10. Pinterest (100M monthly views)
Pinterest allows users to share images and videos by “pinning” content to their own “board” or their friends’ boards as way to “save” ideas, including recipes, design, fashion, architecture, travel, parenting, wedding planning, and even taxidermy. Similar to the way reddit and Flickr function, Pinterest users control movement of content through sharing.
Tip: For brands of consumer goods, this is an incredibly useful platform. According to one study cited here, 87% of Pinterest users have purchased something because of something on Pinterest. A business doesn’t actually need a Pinterest account, but simply allow images on their website to be pinned on Pinterest.
11. Snapchat (200M active users)
Okay, so we cheated slightly with this one. Snapchat is a messaging app, similar to WhatsApp and Facebook Messenger, except with Snapchat, messages and images disappear after a few seconds of being read. This makes the messenger popular with teenagers (and not parents).
Tip: When you need to reach a younger audience, pay attention to a platform popular among that group. For now, it’s Snapchat, so snap on it and explore content that will connect with your younger audience. For one idea, take note from 16 Handles, which used the platform to distribute coupons.

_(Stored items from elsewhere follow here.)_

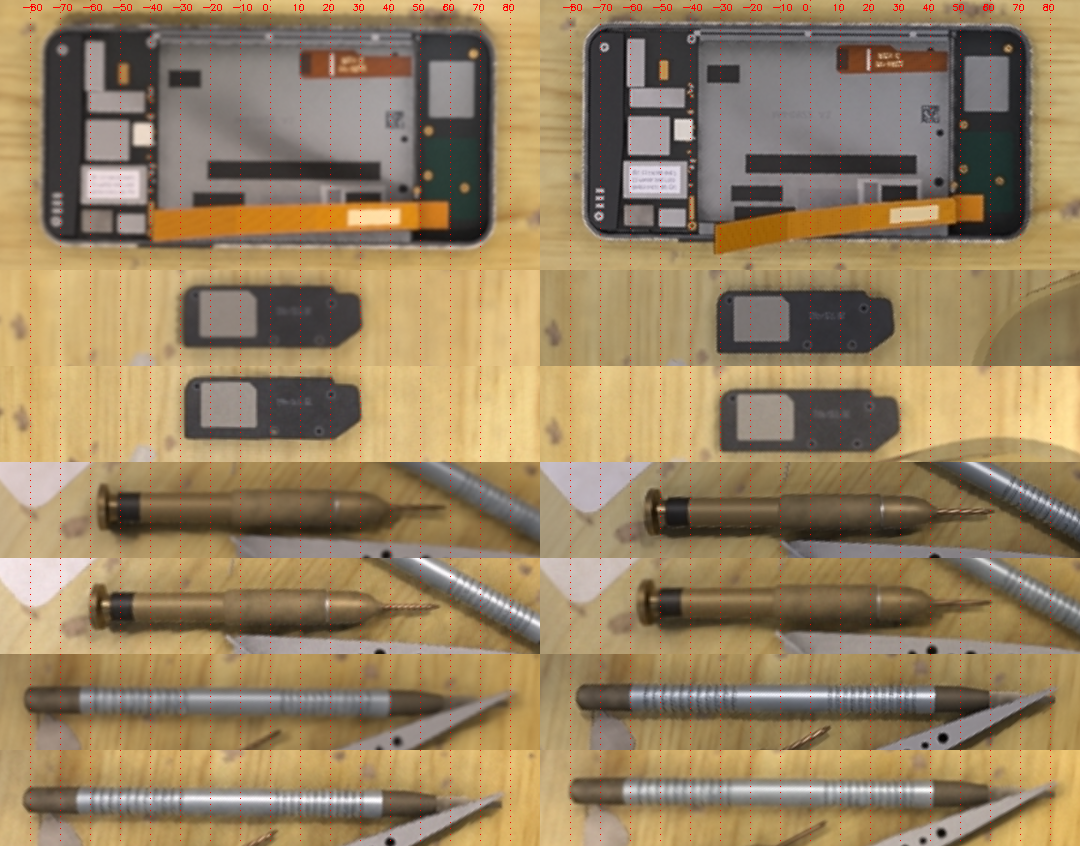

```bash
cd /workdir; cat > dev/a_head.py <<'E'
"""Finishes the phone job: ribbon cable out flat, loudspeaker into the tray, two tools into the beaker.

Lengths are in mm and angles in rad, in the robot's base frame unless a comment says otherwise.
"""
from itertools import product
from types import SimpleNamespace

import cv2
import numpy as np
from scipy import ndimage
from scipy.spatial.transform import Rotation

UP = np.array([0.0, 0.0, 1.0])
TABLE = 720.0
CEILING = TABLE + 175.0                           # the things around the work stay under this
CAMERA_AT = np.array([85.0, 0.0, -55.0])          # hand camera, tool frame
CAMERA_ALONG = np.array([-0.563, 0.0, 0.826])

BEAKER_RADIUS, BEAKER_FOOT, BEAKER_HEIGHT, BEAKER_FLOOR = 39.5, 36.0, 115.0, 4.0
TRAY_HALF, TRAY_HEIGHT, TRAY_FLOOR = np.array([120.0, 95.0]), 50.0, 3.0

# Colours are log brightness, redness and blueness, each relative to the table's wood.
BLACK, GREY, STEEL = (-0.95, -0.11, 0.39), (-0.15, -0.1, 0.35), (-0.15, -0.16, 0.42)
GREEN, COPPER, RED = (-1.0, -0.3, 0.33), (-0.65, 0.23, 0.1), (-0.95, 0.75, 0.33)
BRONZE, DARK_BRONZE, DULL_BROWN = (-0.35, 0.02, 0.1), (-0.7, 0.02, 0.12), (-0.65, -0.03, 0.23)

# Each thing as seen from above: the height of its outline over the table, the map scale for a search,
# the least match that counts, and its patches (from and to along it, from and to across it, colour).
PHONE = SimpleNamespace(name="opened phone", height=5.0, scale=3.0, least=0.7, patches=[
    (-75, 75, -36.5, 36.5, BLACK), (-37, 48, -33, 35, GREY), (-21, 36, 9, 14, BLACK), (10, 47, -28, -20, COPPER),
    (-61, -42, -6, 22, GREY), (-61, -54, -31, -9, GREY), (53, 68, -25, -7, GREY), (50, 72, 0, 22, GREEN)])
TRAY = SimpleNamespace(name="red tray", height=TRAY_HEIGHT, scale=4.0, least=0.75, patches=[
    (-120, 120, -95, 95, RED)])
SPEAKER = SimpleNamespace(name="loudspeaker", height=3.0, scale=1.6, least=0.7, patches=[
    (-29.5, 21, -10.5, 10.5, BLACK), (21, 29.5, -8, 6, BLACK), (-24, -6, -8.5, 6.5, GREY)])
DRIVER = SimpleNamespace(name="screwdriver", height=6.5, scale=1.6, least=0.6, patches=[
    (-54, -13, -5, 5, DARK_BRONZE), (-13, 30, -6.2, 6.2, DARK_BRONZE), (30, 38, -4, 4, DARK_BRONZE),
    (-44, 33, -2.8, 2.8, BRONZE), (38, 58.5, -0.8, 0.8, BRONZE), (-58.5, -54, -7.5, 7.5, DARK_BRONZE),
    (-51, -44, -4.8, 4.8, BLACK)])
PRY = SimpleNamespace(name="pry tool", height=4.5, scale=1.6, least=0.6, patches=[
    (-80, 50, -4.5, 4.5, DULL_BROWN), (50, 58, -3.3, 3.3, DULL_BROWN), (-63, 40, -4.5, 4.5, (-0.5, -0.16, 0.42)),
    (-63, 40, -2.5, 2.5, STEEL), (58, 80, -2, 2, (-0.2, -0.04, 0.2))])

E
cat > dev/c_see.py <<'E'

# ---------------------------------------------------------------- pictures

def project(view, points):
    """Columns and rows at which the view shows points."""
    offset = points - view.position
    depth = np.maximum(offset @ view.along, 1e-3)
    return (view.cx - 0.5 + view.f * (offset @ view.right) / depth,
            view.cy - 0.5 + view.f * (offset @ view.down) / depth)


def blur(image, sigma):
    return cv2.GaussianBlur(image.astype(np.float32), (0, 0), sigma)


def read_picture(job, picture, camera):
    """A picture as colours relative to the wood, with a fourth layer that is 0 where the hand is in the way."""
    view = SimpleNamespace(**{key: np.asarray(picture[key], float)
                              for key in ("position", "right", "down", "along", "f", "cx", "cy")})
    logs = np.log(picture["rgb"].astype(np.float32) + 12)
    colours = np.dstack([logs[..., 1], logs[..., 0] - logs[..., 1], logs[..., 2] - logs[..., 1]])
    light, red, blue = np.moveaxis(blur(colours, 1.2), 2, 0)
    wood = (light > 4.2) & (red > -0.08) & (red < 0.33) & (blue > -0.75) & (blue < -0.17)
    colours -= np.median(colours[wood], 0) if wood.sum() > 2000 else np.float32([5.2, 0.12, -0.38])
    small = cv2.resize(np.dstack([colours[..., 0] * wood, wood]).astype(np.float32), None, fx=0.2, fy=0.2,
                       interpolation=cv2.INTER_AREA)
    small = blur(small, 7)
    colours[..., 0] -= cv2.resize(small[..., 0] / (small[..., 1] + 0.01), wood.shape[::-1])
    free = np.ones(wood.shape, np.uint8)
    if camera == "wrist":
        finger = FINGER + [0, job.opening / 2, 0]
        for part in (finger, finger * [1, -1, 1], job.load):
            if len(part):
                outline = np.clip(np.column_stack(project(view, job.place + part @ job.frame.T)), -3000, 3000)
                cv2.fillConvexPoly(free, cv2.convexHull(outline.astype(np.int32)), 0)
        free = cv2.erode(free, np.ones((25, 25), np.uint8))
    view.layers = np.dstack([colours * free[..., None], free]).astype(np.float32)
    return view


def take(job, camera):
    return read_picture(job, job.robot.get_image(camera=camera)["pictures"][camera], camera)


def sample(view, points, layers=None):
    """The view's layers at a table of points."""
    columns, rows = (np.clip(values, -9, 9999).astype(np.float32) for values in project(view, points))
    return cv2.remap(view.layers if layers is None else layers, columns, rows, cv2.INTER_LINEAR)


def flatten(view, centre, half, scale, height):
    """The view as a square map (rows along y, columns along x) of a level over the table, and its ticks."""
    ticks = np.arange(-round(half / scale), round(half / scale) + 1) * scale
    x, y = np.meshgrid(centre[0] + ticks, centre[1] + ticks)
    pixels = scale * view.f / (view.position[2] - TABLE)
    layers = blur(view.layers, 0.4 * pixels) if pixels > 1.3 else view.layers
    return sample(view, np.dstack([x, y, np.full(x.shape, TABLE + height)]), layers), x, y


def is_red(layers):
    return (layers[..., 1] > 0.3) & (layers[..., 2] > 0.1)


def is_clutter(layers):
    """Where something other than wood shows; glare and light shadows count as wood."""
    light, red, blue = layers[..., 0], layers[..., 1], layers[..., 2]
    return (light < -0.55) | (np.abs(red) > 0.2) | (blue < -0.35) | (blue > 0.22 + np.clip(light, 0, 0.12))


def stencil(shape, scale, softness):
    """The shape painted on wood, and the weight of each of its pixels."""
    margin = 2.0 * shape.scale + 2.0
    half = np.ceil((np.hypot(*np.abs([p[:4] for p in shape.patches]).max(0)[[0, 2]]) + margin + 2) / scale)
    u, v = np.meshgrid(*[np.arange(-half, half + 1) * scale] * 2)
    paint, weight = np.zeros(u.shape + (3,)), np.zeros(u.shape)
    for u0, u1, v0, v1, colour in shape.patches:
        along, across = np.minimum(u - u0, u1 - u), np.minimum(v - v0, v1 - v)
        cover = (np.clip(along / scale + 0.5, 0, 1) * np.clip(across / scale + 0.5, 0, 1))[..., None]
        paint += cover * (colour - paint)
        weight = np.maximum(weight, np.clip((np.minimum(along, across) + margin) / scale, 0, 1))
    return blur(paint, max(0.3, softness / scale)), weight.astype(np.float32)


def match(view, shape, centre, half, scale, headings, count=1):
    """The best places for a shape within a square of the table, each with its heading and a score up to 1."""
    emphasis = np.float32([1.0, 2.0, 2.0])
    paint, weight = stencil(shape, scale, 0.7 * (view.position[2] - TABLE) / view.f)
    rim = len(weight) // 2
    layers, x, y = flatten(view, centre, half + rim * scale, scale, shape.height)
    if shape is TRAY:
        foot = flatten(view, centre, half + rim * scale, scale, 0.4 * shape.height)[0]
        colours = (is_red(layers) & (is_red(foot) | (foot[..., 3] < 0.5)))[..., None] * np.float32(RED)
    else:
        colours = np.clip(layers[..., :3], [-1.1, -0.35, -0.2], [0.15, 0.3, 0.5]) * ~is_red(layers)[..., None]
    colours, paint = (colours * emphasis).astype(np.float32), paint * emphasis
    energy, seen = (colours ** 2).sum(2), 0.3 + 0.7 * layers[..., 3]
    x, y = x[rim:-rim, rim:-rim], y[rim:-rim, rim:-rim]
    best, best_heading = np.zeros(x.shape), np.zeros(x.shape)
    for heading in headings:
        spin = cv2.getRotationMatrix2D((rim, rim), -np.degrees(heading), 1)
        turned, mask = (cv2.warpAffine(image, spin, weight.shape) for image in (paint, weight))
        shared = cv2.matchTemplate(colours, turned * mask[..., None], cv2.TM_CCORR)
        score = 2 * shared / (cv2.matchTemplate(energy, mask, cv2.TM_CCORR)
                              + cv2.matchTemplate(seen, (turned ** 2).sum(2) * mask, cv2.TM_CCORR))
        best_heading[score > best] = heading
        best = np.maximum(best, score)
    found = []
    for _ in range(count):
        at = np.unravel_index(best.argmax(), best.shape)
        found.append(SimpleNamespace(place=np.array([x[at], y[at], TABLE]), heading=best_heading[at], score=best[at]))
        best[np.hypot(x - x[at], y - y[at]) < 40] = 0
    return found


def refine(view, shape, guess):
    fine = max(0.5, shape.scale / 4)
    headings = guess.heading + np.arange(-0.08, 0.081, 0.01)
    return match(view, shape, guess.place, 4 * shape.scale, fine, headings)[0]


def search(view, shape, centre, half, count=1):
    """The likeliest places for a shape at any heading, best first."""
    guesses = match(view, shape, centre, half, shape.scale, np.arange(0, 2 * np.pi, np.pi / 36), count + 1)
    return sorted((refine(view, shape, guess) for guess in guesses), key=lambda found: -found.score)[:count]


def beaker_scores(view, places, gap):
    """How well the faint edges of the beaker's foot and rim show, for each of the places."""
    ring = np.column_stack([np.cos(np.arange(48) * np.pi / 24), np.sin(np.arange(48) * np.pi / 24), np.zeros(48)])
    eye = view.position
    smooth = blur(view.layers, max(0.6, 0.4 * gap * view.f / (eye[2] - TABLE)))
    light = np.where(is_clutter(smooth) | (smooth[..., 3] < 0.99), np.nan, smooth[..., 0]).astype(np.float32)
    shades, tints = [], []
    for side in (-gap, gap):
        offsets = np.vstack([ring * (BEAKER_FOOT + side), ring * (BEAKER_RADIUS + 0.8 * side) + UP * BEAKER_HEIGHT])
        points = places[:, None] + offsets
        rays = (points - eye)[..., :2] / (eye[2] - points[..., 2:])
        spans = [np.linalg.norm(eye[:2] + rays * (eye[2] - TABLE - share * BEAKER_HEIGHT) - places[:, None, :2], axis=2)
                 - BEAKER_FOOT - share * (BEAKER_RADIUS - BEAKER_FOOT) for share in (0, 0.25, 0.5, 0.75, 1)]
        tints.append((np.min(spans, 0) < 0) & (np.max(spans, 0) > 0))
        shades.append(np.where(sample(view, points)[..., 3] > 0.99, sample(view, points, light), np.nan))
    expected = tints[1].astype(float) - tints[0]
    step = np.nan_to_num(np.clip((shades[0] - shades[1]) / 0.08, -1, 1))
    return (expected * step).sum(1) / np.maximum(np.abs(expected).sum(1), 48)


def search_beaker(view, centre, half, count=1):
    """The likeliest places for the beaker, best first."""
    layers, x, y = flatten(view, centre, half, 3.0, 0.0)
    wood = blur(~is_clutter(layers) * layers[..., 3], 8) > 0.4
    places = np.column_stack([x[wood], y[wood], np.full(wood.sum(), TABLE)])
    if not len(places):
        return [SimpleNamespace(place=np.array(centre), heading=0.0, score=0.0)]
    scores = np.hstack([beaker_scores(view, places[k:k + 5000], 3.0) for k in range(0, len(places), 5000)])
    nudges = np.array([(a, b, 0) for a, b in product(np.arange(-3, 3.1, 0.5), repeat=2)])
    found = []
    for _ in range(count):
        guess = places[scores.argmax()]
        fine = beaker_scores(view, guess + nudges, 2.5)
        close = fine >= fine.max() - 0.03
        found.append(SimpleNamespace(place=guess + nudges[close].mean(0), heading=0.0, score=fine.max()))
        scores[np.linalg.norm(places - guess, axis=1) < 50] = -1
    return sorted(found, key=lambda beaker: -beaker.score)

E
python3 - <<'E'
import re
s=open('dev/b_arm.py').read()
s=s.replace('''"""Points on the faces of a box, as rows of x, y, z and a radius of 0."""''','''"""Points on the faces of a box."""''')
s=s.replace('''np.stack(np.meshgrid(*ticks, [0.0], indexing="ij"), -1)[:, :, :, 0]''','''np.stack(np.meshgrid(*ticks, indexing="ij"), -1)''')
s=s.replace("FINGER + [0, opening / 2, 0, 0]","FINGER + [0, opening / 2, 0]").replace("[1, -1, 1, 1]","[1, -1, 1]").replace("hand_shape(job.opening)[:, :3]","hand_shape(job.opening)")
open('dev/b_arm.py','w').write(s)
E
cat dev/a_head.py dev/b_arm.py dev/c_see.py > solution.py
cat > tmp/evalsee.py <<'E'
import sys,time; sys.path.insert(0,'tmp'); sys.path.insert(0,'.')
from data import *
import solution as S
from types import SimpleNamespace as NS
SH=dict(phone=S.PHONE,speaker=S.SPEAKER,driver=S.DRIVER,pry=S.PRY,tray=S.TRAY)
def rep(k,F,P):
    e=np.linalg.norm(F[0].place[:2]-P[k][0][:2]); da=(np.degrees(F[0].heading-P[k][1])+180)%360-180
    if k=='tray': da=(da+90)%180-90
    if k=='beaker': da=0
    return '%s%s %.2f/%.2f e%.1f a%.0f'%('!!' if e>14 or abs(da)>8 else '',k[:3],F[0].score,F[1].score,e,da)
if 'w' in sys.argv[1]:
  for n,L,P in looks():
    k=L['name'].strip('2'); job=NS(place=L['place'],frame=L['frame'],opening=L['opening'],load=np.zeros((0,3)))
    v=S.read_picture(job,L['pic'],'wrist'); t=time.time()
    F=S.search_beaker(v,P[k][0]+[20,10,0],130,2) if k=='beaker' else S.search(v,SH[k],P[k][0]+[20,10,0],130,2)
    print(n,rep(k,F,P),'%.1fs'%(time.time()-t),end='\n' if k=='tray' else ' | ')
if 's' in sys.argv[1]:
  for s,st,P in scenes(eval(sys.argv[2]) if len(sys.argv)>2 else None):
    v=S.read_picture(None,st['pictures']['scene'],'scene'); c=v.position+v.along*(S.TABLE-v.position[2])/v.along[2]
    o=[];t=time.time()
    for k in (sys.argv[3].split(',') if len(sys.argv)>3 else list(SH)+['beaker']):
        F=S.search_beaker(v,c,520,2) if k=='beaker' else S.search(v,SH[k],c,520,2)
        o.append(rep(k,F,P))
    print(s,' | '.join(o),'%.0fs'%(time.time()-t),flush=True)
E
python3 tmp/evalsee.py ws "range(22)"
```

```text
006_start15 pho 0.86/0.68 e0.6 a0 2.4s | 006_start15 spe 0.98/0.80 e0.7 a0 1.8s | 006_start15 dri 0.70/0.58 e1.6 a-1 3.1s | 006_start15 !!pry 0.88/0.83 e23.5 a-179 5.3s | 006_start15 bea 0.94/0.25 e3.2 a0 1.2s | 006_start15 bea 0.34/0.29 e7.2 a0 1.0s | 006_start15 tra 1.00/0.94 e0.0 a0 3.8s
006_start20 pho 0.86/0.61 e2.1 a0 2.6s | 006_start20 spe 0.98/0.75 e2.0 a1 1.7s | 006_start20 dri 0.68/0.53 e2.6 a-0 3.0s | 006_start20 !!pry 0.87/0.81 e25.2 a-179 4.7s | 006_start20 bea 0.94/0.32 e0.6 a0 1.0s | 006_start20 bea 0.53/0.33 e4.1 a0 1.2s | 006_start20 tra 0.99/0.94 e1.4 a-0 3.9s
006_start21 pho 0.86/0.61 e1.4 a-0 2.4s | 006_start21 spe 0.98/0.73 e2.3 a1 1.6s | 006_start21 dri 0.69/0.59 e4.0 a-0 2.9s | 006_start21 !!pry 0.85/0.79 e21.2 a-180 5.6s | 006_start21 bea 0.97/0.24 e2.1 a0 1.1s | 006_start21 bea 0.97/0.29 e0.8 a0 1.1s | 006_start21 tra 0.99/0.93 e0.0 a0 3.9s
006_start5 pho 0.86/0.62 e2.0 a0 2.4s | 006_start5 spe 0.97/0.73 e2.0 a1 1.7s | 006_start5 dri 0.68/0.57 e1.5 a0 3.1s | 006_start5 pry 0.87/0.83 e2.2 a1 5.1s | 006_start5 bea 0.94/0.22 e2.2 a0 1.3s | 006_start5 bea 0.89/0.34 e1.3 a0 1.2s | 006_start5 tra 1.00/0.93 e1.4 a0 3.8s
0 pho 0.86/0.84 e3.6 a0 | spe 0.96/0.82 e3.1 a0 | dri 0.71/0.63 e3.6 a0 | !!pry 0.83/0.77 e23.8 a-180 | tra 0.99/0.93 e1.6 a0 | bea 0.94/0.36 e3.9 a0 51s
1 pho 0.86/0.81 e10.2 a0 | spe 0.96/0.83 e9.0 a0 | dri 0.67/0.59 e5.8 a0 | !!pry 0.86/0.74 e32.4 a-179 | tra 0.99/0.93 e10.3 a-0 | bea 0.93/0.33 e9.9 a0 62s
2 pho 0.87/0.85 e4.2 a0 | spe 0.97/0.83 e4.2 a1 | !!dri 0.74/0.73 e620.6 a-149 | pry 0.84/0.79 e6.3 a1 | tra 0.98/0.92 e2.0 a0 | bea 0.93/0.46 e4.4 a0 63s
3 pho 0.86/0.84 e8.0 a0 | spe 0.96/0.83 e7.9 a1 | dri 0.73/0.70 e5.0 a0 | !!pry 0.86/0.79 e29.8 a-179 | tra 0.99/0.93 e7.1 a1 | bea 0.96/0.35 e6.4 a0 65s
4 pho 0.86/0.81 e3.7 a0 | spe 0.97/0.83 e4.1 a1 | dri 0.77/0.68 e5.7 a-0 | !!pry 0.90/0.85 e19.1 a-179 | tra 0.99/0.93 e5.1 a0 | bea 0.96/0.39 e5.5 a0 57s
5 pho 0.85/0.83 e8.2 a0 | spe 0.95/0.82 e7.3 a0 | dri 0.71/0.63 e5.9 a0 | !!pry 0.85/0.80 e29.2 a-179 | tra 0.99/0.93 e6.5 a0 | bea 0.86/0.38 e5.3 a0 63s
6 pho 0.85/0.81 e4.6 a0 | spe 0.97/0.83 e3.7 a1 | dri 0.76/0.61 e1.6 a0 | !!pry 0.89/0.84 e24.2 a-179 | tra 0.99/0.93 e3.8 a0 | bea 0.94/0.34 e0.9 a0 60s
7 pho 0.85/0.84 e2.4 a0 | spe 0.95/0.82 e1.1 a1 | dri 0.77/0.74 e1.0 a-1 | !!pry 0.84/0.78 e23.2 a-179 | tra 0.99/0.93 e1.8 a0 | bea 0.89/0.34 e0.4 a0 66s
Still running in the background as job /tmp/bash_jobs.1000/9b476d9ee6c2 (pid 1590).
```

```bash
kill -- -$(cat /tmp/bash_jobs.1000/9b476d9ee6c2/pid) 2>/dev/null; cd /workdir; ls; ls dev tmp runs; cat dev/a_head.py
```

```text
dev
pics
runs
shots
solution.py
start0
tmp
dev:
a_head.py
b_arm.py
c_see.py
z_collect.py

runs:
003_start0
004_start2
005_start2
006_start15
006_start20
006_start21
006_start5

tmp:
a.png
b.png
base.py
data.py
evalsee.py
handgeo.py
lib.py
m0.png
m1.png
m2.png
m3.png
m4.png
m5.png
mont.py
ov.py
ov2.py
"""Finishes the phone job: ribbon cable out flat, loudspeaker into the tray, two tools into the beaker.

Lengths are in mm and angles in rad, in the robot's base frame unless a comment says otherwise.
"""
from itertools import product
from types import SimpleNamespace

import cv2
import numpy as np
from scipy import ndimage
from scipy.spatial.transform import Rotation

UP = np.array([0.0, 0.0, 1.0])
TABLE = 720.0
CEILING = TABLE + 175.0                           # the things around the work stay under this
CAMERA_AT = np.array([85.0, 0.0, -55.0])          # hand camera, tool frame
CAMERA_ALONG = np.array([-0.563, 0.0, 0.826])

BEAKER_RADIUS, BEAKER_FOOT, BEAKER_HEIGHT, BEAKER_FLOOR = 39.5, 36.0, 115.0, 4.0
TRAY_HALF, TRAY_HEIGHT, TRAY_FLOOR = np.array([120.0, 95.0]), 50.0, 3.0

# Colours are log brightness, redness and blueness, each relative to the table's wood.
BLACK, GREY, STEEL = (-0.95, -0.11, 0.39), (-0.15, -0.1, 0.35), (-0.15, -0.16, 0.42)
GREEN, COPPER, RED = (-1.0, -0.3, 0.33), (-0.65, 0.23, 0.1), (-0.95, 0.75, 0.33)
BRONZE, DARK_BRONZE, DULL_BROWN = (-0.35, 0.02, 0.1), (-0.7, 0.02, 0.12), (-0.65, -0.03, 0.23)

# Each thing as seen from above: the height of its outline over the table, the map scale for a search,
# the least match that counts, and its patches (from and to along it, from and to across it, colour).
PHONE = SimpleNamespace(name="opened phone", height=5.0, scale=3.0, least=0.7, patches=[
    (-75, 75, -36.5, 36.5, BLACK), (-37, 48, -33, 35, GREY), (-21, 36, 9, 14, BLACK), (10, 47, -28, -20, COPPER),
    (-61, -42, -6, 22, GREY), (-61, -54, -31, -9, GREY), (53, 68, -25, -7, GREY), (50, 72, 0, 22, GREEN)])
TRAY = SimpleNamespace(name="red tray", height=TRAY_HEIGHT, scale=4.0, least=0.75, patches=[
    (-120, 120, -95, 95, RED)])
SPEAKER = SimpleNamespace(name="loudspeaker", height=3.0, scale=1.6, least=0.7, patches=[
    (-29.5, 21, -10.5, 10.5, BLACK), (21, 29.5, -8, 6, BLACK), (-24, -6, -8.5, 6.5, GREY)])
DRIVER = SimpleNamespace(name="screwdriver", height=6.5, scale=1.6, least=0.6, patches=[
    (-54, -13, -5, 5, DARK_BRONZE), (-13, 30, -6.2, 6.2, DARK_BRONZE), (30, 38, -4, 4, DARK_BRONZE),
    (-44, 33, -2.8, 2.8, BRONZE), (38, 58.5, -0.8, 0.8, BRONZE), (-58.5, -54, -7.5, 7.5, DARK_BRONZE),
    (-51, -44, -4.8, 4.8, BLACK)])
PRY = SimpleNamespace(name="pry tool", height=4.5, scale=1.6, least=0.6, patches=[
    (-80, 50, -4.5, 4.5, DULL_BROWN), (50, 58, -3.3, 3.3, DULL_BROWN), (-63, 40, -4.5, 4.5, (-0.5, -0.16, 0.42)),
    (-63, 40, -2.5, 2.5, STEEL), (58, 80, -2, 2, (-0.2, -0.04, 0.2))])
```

By providing a list of options in a social media branding guide, we do not suggest that your business needs to be on every platform. Start with a focused efforts on 2-3, while knowing what else is available as you grow. When exploring options, a great tool that we love is Namecheckr. This fantastic site will tell you instantly whether or not a particular name is available across multiple social media sites. This removes a lot of pain so you can avoid searching across platforms one by one.